Dude, You Can’t Fail!

community adults with next generation

My e-mail inbox is peppered with requests from Jesuit advocates on a variety of issues, often asking for me to take action. Ignatian spirituality promotes “faith that does justice.” We are formed to be contemplatives in action. Our regular prayerful conversation with Christ and meditation on his life is the motivation for our action and opens our eyes to Christ’s presence in our daily activity. And yet so many times I find myself thinking, What’s the use?; Ugh, the deck is so stacked against this!; or shamefully, My little voice isn’t going to make any difference.

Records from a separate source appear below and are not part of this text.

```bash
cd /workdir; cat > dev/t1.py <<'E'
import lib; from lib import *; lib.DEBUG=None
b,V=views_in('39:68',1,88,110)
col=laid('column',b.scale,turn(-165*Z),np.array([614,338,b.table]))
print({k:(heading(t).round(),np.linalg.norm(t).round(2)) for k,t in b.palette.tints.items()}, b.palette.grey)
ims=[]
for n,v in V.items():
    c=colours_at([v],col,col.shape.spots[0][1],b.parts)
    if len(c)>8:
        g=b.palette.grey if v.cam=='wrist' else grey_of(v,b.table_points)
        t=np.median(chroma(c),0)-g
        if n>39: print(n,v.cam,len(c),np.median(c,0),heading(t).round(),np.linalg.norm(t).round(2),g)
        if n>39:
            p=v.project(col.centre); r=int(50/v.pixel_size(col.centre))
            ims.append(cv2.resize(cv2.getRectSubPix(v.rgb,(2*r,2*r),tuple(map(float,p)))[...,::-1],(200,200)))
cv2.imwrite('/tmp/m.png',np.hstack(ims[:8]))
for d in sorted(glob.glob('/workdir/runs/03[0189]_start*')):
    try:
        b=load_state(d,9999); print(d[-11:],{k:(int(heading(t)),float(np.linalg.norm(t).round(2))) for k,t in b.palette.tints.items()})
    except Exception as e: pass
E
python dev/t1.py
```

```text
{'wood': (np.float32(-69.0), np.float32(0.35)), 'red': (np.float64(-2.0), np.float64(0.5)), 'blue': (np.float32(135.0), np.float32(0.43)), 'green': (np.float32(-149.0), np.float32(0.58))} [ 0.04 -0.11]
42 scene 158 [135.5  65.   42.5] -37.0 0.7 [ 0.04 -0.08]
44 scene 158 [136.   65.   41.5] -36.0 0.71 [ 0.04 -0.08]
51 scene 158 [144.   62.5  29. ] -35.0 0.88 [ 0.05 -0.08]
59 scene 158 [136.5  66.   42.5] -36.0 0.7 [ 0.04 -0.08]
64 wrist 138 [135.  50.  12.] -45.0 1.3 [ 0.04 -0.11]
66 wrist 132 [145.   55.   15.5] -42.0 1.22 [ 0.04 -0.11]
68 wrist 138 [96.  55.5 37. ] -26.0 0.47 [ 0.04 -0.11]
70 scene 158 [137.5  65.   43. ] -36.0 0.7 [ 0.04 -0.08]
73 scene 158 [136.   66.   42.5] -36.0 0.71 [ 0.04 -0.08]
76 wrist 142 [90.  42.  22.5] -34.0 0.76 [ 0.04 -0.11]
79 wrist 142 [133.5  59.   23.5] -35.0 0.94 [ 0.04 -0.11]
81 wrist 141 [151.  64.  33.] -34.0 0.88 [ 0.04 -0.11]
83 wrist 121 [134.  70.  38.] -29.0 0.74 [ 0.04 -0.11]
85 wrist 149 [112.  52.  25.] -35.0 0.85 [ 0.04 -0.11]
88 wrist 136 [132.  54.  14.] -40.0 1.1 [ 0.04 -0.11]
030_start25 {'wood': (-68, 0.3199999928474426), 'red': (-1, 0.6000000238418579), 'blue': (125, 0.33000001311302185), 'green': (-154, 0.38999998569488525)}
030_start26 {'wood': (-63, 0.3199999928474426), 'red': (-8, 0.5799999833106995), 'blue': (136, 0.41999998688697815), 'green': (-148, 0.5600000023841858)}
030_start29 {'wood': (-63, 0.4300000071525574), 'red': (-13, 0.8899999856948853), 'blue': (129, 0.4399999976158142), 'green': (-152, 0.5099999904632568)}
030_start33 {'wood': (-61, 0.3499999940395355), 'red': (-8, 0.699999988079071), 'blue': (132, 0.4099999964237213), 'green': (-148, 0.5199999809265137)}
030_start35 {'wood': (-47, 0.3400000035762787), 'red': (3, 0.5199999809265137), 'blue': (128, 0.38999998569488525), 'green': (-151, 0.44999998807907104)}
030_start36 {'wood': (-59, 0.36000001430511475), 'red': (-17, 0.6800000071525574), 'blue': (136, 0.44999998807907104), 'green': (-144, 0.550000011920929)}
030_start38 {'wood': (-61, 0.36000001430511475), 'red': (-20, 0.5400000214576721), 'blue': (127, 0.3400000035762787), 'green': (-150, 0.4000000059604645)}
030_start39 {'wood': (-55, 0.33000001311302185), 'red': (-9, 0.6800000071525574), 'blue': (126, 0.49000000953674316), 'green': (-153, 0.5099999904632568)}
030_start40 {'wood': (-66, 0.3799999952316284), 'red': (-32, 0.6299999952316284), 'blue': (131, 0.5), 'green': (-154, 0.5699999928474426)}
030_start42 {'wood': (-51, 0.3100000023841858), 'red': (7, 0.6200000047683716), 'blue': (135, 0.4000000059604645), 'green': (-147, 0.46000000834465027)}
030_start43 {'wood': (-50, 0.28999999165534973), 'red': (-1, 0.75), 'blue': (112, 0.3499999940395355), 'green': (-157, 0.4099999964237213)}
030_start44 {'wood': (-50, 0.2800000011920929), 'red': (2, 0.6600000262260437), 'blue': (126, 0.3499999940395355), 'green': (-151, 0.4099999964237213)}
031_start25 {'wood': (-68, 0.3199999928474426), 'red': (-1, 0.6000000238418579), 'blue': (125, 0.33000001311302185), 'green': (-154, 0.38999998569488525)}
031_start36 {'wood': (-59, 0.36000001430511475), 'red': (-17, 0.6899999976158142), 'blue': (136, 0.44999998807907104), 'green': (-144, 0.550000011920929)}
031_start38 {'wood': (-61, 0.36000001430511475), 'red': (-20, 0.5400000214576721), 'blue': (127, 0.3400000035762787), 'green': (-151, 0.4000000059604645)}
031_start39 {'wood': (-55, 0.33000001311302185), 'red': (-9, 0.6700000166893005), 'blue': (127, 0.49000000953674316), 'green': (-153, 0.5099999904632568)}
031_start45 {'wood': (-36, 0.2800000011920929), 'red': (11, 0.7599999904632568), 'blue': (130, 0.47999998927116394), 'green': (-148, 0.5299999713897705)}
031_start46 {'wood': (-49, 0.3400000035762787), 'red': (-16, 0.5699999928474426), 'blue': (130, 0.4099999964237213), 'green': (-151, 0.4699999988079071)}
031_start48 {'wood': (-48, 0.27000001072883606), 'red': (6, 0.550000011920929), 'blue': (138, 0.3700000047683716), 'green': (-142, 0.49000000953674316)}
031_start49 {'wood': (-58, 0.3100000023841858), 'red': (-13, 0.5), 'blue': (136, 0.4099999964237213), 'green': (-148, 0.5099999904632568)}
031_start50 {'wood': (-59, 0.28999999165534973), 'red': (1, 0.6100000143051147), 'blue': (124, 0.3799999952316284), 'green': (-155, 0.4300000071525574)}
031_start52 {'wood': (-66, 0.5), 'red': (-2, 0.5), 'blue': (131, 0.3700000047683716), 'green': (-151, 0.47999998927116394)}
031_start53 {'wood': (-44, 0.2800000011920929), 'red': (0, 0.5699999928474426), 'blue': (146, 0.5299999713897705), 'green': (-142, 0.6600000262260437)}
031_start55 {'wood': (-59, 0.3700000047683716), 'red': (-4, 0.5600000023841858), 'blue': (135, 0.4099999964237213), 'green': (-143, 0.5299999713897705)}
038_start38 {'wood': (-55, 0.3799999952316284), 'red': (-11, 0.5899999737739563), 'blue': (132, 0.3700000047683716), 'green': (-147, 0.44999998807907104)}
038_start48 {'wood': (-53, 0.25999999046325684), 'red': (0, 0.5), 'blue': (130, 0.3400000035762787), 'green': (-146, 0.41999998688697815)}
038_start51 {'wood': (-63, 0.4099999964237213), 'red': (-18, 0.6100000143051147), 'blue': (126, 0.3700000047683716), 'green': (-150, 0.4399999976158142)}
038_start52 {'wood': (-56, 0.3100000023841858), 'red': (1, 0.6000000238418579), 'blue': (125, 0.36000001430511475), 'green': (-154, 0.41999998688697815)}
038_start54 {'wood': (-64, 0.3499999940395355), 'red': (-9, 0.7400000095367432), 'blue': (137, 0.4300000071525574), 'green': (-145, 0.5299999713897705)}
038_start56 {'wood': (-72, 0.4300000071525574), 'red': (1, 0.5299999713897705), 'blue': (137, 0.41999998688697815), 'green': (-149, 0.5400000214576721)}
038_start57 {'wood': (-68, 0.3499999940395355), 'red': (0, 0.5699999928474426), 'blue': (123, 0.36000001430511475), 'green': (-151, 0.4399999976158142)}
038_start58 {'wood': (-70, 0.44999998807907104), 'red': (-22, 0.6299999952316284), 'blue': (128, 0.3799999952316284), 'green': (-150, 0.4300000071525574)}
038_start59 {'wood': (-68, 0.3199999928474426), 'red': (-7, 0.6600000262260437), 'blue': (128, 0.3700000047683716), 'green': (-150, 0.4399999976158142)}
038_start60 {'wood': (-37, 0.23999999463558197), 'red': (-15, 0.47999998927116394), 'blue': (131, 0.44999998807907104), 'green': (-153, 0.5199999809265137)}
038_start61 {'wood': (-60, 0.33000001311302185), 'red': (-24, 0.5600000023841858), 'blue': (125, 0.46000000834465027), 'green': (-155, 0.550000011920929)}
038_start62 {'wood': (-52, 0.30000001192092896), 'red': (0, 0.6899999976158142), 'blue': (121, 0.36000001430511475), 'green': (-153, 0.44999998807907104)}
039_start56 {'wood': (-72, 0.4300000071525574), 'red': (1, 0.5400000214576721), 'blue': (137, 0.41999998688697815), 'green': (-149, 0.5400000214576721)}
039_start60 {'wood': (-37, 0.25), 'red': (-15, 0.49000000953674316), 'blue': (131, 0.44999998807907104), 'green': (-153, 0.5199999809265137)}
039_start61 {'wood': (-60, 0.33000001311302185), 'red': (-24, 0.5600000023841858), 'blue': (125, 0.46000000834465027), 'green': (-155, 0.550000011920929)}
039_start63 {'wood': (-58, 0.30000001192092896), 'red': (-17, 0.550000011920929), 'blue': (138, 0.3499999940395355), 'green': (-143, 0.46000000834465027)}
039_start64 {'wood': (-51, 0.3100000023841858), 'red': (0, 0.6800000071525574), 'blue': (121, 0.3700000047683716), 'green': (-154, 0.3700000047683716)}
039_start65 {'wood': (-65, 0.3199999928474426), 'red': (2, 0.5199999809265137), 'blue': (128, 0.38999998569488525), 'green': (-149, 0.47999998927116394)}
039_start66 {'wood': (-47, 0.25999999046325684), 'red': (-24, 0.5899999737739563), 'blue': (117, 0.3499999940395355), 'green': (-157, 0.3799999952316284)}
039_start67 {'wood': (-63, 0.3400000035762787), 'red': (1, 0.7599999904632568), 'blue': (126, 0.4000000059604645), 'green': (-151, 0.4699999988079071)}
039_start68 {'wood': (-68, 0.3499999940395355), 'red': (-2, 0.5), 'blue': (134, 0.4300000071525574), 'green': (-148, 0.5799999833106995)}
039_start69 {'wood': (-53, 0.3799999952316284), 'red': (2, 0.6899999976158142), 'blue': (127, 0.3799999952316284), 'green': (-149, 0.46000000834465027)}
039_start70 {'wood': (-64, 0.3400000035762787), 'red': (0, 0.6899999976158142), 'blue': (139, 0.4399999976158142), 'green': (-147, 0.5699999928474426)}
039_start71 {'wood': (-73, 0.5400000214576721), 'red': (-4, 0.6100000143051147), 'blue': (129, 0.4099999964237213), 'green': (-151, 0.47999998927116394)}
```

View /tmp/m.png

But what if we couldn’t fail? What if absolutely everything we fought for or worked to change, in service to the greater glory of God (AMDG), did indeed come to pass? What if it were guaranteed to come to pass, and your little action or your lifelong dedication is what ultimately made the difference?

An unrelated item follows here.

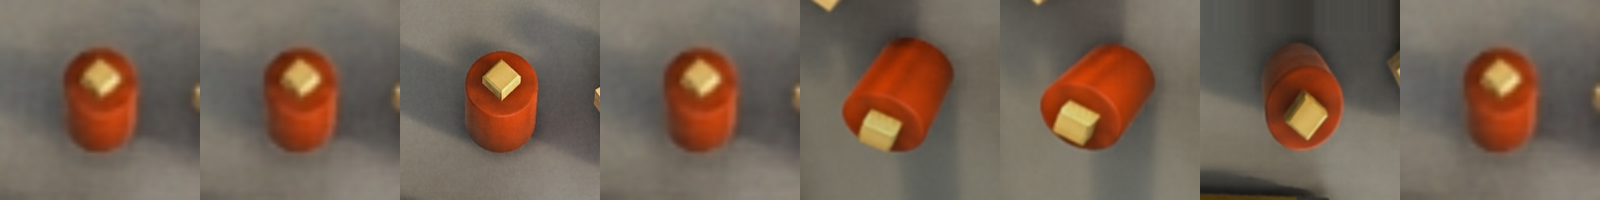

In the Ignatian world, I think this is what faith is all about—having the voice of God in your ear whispering, “Dude, you can’t fail! I got your back!” and somehow knowing that whatever counter-cultural activity we are about to undertake in the name of justice or service to another, we aren’t alone. We have a power on our side that is beyond any human decks that could be stacked against us. We are not only going to be O.K., but we and the world will ultimately be better for the actions we take.

Not failing does not mean it won’t be hard or we will get our way, or even that we will succeed as the world defines success. To Rutilio Grande, SJ, Oscar Romero, the UCA martyrs, and more recently to the 26 pastoral workers who died just last year as a direct result of their witness to Christ, not failing still meant they made the ultimate sacrifice and lost their lives. But they didn’t fail. Far from it. The causes and people to which they dedicated their lives are now carried on and companioned by thousands more who are inspired and honored to follow in their footsteps.

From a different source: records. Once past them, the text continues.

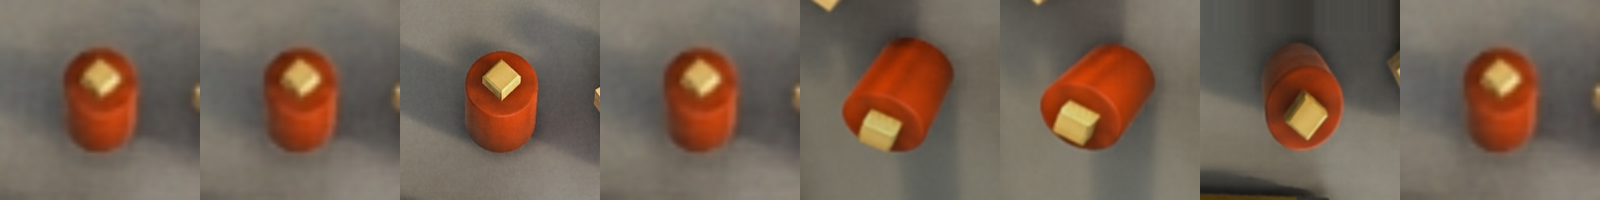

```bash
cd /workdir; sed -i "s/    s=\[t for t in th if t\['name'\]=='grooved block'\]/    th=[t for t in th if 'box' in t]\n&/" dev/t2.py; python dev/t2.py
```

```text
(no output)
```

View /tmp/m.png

Perhaps the next time you find yourself in the midst of discernment, and you recognize a fear of failure or your own insecurity to be the biggest obstacle in your path, listen for that Voice whispering in your ear: “Dude, you can’t fail. I got your back.” Chances are, if you truly believe that, there is nothing that could get in your way again.

About Lisa Kelly 39 Articles
Lisa Kelly is a wife, mother, and Ignatian Associate living in Omaha, Nebraska. She works to help organizations integrate spirituality into their planning and systems. She and her husband, Tom, completed the 19th Annotation in 2005, just prior to spending two years living in the Dominican Republic with their three young children, supporting the work of the Jesuit Institute for Latin American Concern. Additionally they have lived in El Salvador and Bolivia for extended periods.

9 Comments on Dude, You Can’t Fail!

  1. Lisa,
    This was a great little post. Thank you for taking to time to pen something this penetratingly good. Your post came at just the right time. The scripture readings today and this post are a great way to start the day.
    Thank you

  2. Very insightful. Posted on Twitter and you should have a way for us to post when we consider it to be of value in spiritual growth.

  3. Lisa, Thank You for your post. This is the 1st time I have visited this website and your sentiments struck a chord in my day I recognized but couldn’t identify. I look forward to integrating this website into my “Internet-Lifestyle”.

  4. So grateful for all the feedback and mostly to Loyola Press for sharing all the great blogs every day here without fail! And Sue, I agree, it would be “Dudette” as well, though my Voice knows I respond to many personal salutations including “Lady!” “Babe” “Man” or the ever gender neutral “Hey You!”

  5. This heartened me. I’m involved in advocating for social protection and justice for an almost invisible community.There is no clear perspective of success and no time frame. I am often very tired and sometimes tempted to abandon the attempt. Then I remember why we are doing this – because it is the right and reasonable thing to do. Because injustice must be defined and if we do not do it I do not know who will. Your writing reminded me we are not alone.